A typical dry-coffee-extract-making equipment consists of a battery of percolators, or “leachers”, a vacuum evaporating device, and a vacuum drier. The leachers do not differ materially from the ordinary restaurant percolators, a battery usually including from three to seven units, each charge of water going through all the percolations. The resulting heavy liquid then goes to the evaporator to be concentrated into a thick liquor. The evaporator consists of a horizontal cylindrical vapor compartment connected with an inclined cylindrical steam chest in which are numerous tubes, or flues, that occupy almost the whole chest. These tubes are heated by steam. The coffee liquor is passed through the tubes at high speed and thrown with great force against a baffle plate at the opening to the vapor chest. The vapor passes around the baffle plate to a separator. The liquor drops to the lower part of the steam-chest (which is free from tubes), and is ready to be drawn out for the next process, the drying.

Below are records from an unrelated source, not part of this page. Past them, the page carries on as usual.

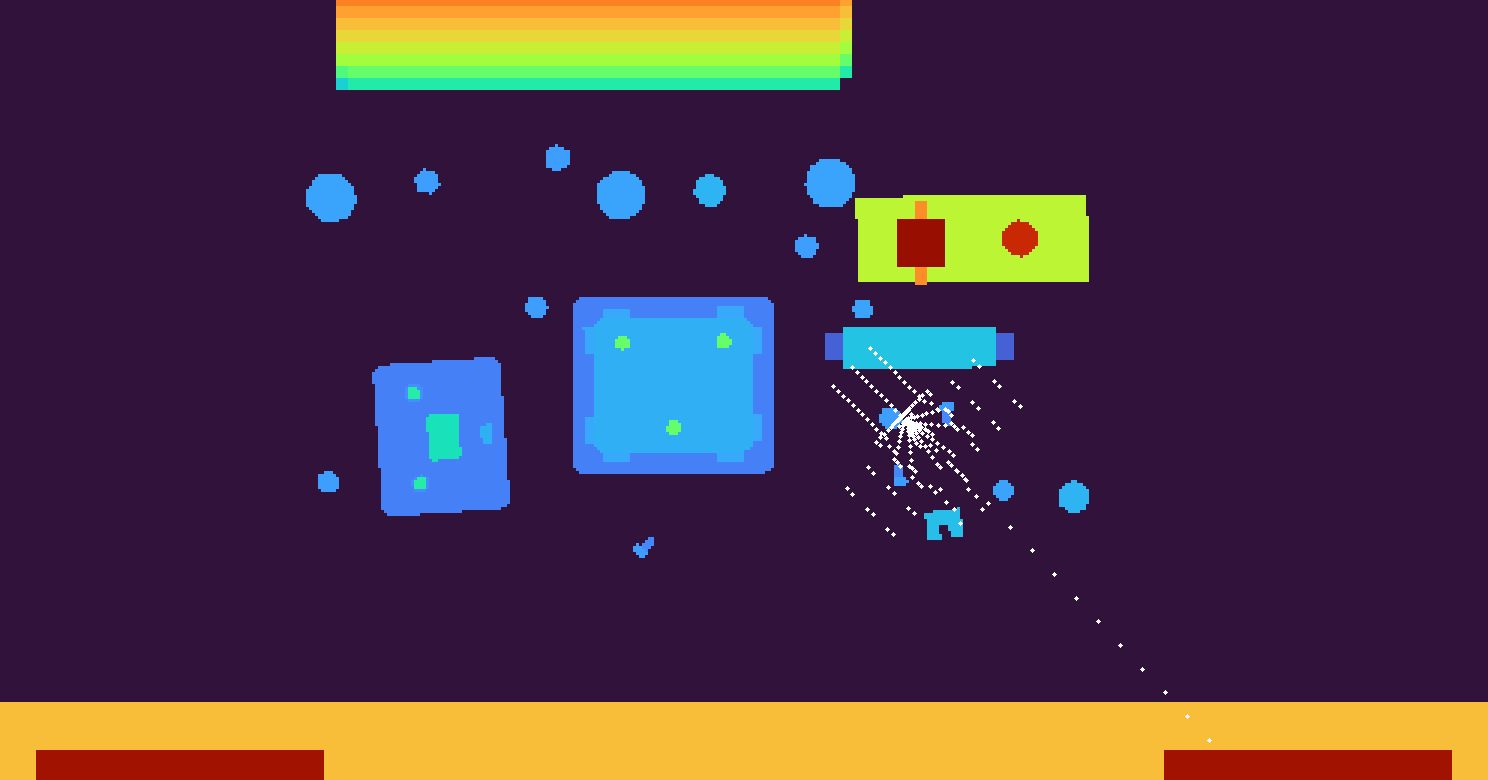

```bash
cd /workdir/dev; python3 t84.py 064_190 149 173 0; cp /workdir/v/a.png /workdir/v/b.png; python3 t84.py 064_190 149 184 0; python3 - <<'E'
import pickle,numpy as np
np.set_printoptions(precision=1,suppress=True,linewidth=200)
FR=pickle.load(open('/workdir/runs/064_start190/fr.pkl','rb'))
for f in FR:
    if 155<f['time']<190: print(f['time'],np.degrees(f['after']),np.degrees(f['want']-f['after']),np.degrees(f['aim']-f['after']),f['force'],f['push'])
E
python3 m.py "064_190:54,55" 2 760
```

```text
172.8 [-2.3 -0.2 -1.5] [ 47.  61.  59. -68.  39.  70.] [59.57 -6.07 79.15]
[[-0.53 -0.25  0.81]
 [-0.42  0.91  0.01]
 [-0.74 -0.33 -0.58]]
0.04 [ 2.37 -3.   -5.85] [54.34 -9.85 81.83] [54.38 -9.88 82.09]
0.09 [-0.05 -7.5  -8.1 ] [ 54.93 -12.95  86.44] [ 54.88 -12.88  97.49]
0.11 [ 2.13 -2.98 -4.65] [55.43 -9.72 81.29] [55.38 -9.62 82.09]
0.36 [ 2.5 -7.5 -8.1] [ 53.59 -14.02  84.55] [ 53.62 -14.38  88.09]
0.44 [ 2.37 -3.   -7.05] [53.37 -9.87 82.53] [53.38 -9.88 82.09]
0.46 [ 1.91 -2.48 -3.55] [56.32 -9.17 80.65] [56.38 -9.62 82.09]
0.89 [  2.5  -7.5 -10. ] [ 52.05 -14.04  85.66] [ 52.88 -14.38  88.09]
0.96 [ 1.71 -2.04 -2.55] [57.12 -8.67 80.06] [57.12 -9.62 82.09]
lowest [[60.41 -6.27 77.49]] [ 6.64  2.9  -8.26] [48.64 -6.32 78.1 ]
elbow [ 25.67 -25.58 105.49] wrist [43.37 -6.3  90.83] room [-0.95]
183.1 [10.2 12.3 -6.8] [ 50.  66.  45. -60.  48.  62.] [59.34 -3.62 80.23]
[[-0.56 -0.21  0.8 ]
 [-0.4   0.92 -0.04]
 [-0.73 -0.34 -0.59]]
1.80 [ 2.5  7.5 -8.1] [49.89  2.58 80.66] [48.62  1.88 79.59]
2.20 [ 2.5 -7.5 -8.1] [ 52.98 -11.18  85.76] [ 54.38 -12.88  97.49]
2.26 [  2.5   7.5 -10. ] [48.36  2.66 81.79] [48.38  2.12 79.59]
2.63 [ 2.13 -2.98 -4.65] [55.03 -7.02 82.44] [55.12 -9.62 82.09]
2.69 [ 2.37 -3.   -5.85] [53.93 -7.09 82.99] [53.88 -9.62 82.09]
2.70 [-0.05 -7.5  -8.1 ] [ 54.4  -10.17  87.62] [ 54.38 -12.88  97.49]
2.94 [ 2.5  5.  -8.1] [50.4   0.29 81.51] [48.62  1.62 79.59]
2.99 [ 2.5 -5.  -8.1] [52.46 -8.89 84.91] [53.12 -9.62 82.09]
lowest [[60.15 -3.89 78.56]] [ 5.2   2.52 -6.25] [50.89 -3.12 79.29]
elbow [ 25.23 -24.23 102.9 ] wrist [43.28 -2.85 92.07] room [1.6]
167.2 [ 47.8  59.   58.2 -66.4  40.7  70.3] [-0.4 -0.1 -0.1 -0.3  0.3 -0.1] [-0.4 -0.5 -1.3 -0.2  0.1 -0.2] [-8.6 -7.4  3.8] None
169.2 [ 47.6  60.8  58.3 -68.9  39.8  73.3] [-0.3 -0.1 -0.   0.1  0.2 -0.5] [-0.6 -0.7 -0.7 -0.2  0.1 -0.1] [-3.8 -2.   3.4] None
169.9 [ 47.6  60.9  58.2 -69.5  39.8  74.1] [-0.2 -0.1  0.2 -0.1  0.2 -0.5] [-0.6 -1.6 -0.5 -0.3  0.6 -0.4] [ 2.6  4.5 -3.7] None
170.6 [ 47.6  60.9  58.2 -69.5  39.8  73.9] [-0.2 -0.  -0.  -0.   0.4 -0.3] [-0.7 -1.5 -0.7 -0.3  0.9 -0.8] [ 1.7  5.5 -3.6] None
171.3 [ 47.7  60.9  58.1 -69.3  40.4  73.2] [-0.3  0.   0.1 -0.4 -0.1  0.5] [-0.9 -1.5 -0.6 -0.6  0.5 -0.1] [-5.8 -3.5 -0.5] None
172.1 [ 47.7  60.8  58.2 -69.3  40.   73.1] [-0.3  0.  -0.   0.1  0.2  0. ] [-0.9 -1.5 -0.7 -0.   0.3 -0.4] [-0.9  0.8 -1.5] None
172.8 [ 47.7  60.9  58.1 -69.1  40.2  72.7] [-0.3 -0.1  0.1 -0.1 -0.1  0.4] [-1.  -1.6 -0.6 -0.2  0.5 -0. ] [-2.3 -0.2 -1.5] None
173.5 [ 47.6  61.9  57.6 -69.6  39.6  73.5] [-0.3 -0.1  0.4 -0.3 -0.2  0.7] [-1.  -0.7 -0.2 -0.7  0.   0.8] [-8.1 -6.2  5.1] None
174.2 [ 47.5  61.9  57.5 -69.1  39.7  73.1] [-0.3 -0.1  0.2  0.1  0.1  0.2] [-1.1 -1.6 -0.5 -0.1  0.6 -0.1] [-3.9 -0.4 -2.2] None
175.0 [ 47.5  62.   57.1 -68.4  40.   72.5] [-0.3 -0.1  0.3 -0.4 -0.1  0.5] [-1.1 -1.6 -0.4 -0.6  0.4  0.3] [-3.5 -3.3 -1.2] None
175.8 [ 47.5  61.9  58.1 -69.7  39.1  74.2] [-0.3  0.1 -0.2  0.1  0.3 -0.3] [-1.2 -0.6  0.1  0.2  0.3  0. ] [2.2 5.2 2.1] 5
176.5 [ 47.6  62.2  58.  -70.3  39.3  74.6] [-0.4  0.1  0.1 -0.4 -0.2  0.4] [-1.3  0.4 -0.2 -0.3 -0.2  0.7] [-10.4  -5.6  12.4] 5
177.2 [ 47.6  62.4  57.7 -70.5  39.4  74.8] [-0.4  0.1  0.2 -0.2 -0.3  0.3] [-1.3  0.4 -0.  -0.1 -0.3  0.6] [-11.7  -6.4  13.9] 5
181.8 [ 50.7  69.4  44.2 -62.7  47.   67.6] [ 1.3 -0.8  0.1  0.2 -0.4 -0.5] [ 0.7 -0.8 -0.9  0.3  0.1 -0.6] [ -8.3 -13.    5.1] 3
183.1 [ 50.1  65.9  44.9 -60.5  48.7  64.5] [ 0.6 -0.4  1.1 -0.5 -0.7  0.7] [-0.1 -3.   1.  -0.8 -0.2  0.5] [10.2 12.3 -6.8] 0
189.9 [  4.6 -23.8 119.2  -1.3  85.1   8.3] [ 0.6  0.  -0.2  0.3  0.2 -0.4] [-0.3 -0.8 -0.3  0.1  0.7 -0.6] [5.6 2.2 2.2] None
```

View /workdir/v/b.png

At this stage, the extract is a heavily concentrated syrup and is ready to be converted into powder. This is done in the vacuum drier, which consists of a hollow revolving drum surrounded by a tightly sealed cast-iron casing. The drum is heated by steam injected into its interior, and is revolved in a high vacuum. In operation, a coating of coffee liquor is applied automatically, by means of a special device, to the outside of the drum. The liquor is taken by gravity from the reservoir containing the liquid supply and is forced upward by means of a pump into the liquid supply pan, directly under the drum, with sufficient pressure to cause the liquid to adhere to the drum, the excess liquor overflowing from the pan into the reservoir. The coating on the drum is controlled or regulated by a spreader. The heat and the vacuum reduce the extract to a dry powder in less than one revolution of the drum. As the drum completes three-quarters of a turn, a scraper knife removes the coffee powder, which is delivered to a receiver below the drum. Modern vacuum-drum driers have a capacity of from twenty-five to five hundred pounds of dry soluble coffee per hour.
C.W. Trigg and W.A. Hamor were granted a patent in the United States in 1919 on a new process for making an aromatized coffee extract. In this process, the caffeol of the coffee is volatilized and is then brought into contact with an absorbing medium such as is used in the extraction of perfumes. The absorbing medium is then treated with a solvent of the caffeol, and the solution is separated from the petrolatum. Then the coffee solution is concentrated to an extract by evaporation; after which, the extract and the caffeol are combined into a soluble coffee. Five additional patents were granted on this same process in 1921.